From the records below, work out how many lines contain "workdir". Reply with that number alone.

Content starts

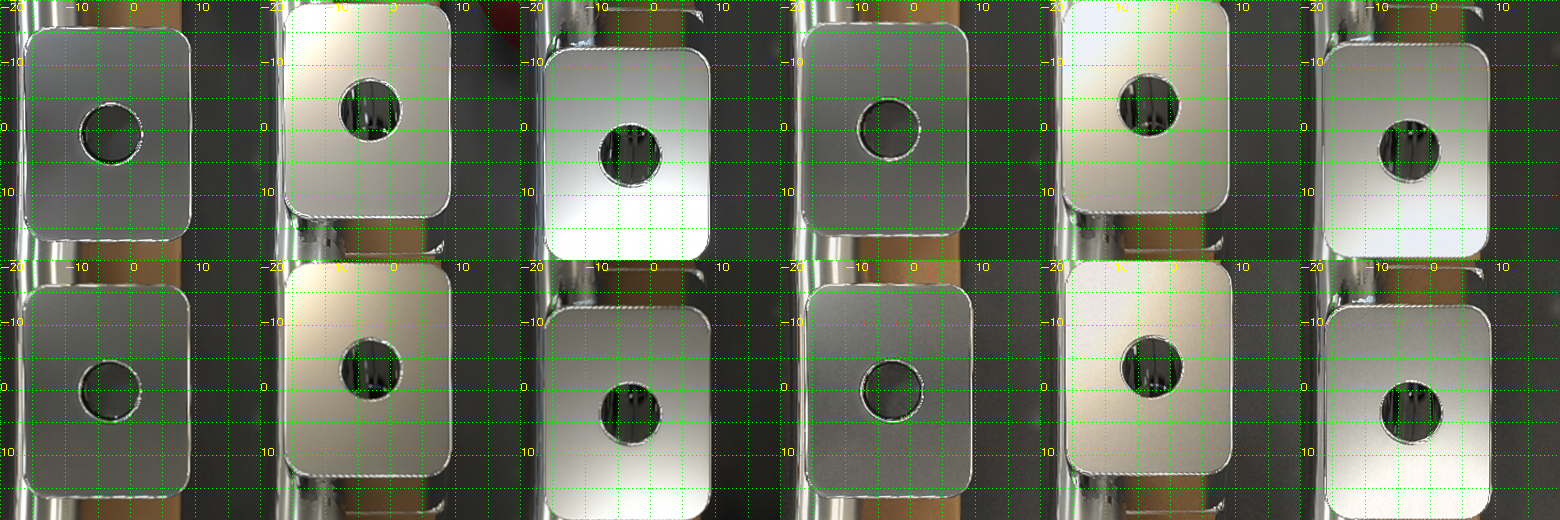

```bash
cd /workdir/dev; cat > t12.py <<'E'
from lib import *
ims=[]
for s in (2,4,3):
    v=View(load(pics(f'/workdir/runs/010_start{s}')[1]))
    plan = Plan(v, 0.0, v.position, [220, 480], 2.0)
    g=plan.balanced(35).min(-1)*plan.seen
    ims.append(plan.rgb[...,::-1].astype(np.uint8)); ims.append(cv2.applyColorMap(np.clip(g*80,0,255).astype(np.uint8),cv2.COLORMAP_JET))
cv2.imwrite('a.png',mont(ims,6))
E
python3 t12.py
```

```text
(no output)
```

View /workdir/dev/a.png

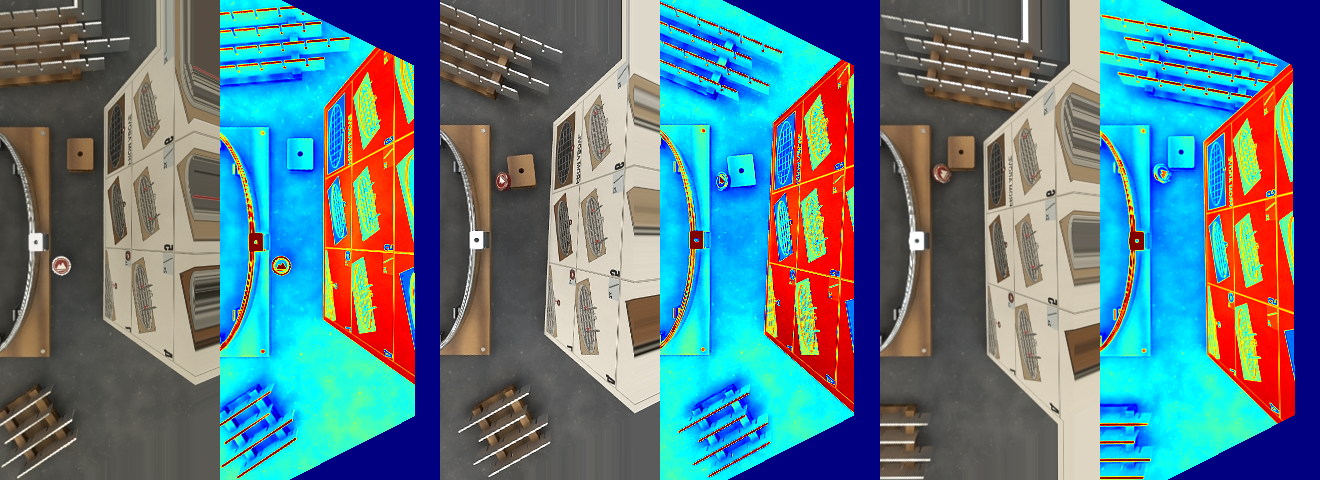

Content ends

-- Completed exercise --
3